S v Madiba (497/2013) [2014] ZASCA 13 (20 March 2014)


  1. Editorial note: Certain information has been redacted from this judgment in compliance with the law.

  2. THE SUPREME COURT OF APPEAL OF SOUTH AFRICA

  3. JUDGMENT

  4. REPORTABLE

  5. Case No: 497/2013

  6. In the matter between:

  7. MAPOSA FRANS MADIBA APPELLANT

  8. and

  9. tHE STATE RESPONDENT

  10. Neutral citation: Madiba v The State (497/2013) [2014] ZASCA 13 (20 March 2014)

  11. Coram: Ponnan JA and Swain and Mathopo AJJA

  12. Heard: 5 March 2014

  13. Delivered: 20 March 2014

  14. Summary: Appeal against conviction on charges of attempted rape and rape dismissed – material misdirection by trial court in passing sentence – appeal court at large to impose sentences on all counts – appeal against sentence partially upheld.

  15. Order

  16. On appeal from Limpopo High Court, Thohoyandou (Hetisani J sitting as court of first instance):

  17. 1 The appeals against the convictions of attempted rape and rape are dismissed.

  18. 2 The appeal against the sentences imposed on all counts are upheld, the sentences imposed are set aside and the appellant is sentenced to the following terms of imprisonment:

  19. Count 1 – attempted rape: 5 years’ imprisonment

  20. Count 2 – kidnapping: 6 years’ imprisonment

  21. Count 3 – rape: life imprisonment

  22. Count 4 – murder: 35 years’ imprisonment

  23. 3 It is ordered that the sentences are to run from the date when sentence was originally imposed being 4 May 2009.

  24. ­

  25. judgment

  26. _______________________________________________________________

  27. Swain Aja (Ponnan JA and Mathopo AJA concurring):

  28. The appellant Mr Maposa Madiba was convicted of the crimes of attempted rape, kidnapping, rape and murder by the Limpopo High Court (Hetisani J) and sentenced to terms of imprisonment of 10 years, 15 years, life and 35 years respectively in respect of each conviction. The sentences were ordered to run concurrently. Hetisani J wrongly added that the appellant had effectively been sentenced to 70 years’ imprisonment.

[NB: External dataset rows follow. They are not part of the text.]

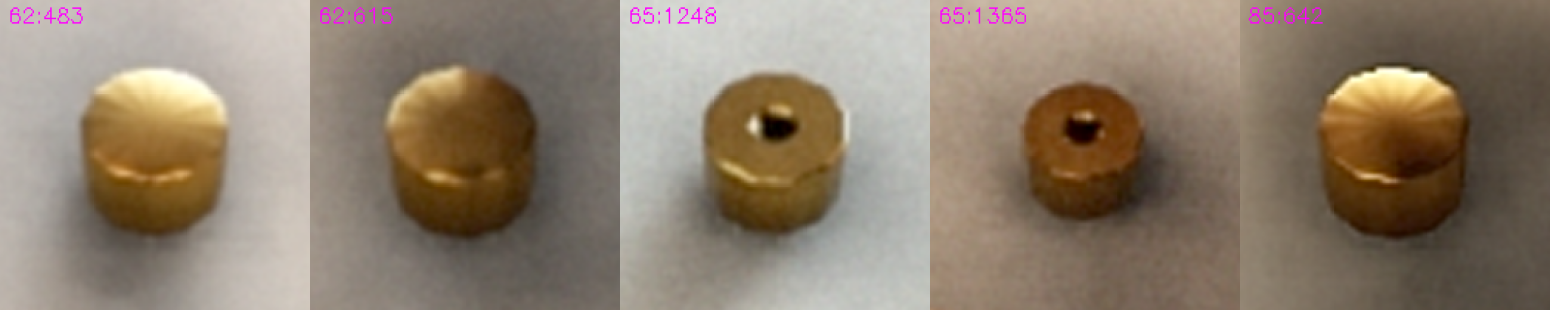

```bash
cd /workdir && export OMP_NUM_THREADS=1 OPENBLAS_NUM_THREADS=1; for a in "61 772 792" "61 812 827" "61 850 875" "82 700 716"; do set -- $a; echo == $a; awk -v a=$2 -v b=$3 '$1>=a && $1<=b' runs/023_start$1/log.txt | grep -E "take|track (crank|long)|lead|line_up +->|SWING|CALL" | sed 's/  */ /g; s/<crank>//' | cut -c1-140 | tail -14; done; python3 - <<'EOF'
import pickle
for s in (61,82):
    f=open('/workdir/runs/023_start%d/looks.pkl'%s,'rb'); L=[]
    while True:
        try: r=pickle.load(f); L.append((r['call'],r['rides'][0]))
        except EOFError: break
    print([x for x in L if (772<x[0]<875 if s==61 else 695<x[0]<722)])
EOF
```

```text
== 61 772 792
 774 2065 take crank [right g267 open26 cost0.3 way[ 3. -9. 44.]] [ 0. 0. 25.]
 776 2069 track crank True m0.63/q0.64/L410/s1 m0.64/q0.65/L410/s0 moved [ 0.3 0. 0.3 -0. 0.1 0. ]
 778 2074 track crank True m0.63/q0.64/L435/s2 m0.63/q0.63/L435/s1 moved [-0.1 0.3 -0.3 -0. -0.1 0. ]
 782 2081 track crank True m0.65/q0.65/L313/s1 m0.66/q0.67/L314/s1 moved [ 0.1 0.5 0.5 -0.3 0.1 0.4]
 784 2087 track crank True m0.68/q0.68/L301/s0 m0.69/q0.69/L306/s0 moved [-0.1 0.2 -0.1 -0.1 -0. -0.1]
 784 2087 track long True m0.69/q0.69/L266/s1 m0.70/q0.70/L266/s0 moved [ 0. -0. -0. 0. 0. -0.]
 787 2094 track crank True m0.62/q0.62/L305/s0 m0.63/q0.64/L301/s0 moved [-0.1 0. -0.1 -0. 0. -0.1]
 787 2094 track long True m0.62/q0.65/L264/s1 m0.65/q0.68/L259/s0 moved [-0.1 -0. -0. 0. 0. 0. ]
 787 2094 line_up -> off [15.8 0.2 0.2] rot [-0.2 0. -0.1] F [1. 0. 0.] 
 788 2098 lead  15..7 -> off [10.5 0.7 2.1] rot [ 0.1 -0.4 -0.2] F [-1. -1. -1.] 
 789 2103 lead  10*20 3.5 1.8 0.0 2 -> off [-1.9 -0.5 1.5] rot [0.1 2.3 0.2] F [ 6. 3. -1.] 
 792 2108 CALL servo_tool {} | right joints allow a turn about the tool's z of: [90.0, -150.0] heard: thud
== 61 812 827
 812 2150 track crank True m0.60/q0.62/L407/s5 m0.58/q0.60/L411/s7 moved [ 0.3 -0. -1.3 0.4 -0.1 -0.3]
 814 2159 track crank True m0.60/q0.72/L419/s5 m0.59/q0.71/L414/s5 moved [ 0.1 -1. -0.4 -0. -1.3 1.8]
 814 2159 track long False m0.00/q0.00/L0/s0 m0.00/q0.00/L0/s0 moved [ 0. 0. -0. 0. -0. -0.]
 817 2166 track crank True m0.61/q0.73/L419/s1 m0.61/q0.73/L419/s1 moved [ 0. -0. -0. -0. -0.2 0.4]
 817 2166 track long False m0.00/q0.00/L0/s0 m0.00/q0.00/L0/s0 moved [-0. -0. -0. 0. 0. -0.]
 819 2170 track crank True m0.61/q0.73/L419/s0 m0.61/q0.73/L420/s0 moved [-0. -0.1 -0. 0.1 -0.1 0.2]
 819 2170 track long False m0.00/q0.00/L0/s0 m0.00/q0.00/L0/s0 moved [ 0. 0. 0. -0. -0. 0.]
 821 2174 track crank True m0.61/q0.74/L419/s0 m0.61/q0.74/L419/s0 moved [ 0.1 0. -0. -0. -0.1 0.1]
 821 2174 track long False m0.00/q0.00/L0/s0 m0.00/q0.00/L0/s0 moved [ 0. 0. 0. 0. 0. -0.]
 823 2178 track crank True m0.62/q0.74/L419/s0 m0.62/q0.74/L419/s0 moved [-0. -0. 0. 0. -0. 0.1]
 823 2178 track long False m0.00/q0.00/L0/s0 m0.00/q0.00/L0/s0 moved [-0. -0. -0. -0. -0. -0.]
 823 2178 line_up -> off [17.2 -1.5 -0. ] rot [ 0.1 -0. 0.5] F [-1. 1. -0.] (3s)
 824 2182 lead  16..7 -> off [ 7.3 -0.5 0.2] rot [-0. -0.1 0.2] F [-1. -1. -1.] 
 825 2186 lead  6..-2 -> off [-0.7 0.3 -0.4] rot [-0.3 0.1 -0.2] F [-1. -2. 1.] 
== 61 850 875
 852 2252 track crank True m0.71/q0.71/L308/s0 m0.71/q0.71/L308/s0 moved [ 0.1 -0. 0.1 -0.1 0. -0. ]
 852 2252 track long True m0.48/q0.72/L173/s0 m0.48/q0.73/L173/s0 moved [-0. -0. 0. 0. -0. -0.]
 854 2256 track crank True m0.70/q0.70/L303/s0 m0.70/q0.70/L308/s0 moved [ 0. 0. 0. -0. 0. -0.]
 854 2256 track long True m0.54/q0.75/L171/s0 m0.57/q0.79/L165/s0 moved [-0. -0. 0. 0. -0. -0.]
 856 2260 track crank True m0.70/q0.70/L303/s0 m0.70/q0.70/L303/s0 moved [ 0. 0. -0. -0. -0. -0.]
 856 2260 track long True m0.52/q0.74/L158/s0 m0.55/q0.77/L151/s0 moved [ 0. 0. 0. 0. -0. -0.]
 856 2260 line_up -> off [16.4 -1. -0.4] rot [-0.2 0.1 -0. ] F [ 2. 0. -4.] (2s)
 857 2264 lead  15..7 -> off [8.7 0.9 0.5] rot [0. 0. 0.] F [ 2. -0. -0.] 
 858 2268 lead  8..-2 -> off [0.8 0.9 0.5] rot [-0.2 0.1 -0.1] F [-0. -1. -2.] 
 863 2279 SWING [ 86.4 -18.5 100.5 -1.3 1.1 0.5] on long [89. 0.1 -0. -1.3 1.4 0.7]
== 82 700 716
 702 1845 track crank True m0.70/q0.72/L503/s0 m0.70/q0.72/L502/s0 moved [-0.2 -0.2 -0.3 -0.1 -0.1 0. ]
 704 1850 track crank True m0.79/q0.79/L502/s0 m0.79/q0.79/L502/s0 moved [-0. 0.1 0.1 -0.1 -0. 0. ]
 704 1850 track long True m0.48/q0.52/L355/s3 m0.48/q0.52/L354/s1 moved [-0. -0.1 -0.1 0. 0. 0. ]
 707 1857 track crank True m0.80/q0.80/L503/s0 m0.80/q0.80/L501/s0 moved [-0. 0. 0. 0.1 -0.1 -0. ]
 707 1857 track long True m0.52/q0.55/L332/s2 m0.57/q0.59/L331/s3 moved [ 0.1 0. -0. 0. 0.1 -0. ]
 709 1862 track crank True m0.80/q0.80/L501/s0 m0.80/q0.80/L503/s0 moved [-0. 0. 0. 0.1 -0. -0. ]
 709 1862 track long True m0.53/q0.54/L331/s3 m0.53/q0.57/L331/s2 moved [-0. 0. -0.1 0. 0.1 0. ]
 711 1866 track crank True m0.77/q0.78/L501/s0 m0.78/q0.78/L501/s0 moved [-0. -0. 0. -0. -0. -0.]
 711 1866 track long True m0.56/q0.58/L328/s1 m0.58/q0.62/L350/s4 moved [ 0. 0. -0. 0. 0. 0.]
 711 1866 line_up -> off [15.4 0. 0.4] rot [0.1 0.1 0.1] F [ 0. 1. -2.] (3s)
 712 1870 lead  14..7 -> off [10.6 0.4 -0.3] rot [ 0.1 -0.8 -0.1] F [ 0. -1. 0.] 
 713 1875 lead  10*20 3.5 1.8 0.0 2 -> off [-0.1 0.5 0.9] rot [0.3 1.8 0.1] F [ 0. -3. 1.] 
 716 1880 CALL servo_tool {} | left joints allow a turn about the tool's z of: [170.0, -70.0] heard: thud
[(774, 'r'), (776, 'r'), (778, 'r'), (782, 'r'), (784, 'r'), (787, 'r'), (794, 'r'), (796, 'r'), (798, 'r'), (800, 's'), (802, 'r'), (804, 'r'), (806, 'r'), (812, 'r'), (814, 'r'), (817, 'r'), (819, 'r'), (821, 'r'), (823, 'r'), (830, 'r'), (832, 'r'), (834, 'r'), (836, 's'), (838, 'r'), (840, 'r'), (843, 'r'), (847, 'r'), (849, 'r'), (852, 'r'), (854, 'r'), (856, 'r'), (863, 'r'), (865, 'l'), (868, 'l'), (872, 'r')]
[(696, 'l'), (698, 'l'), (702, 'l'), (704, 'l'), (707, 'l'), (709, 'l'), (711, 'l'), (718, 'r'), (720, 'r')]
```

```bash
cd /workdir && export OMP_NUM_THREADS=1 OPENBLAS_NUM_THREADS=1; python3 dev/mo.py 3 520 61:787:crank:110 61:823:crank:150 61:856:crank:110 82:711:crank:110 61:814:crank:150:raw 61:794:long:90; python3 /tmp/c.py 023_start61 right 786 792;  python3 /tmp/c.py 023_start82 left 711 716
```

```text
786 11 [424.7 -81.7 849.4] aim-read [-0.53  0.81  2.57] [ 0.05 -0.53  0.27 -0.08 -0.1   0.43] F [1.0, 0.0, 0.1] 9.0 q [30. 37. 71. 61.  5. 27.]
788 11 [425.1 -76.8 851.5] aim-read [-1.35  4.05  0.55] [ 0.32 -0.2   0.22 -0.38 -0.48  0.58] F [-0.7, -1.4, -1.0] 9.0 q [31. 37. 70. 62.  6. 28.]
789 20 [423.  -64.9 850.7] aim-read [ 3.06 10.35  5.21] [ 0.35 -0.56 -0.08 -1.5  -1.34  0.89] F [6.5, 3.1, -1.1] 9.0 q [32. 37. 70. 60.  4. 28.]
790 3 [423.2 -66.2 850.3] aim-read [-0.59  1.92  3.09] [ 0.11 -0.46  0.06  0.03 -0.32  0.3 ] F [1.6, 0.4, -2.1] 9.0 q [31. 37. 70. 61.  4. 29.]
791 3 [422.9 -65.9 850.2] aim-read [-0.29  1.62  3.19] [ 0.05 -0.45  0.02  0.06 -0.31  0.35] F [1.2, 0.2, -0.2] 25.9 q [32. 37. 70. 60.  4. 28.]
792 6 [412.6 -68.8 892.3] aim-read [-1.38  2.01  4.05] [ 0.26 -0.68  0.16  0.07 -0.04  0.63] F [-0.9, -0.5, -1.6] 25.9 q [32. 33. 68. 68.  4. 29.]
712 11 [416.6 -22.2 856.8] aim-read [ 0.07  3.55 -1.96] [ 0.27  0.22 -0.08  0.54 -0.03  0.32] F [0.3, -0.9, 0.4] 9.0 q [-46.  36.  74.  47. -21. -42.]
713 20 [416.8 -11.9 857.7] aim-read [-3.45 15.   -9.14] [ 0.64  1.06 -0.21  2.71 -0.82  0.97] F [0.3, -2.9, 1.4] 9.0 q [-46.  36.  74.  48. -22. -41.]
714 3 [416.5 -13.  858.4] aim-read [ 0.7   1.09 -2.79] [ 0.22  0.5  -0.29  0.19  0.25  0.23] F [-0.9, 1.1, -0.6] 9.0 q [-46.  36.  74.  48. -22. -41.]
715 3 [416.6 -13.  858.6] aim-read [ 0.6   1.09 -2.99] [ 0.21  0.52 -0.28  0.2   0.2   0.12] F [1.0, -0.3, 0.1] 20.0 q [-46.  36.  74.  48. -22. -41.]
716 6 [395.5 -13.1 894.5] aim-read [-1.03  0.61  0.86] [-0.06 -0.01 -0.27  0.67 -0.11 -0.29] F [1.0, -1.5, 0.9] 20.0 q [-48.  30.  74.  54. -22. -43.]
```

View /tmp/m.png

  29. The appellant was subsequently granted leave by Makhafola J to appeal to this court against his convictions for attempted rape and rape, as well as the sentences imposed on all counts.

  30. The salient facts forming the basis for the conviction of the appellant on all of the counts, was that he had broken into the home of L[…] M[…] where she was sleeping with her nine year old son R[…] and her three year old daughter R[…]. The appellant stated ‘R[…]’s mother, it is long that I wanted to have sex with you’, at which stage R[…] ran out of their home. The appellant then held L[…] and attempted to trip her but she in turn managed to trip the appellant causing him to fall down. She then ran out of her home chased by the appellant, leaving R[…] behind lying on the bed. The appellant managed to grab L[…] outside her home and again tried to trip her but she again succeeded in tripping the appellant, causing him to fall. This enabled her to make good her escape. She then saw the appellant re-enter her home but did not see him leave. A short while later in the company of other persons she returned to her home only to find that R[…] was missing. A search was then conducted, the police were called and the appellant was found hiding in the bush. The appellant then pointed out the body of R[…] to the police.

  31. The challenge advanced by counsel for the appellant against the conviction of attempted rape of L[…] was that on the evidence the action of the appellant had not reached a point where it could be said beyond reasonable doubt that the appellant wanted to rape L[…]. Counsel referred to the evidence that the appellant and L[…] were fully dressed, the appellant did not touch L[…]’s private parts and L[…] had managed to trip the appellant causing him to fall.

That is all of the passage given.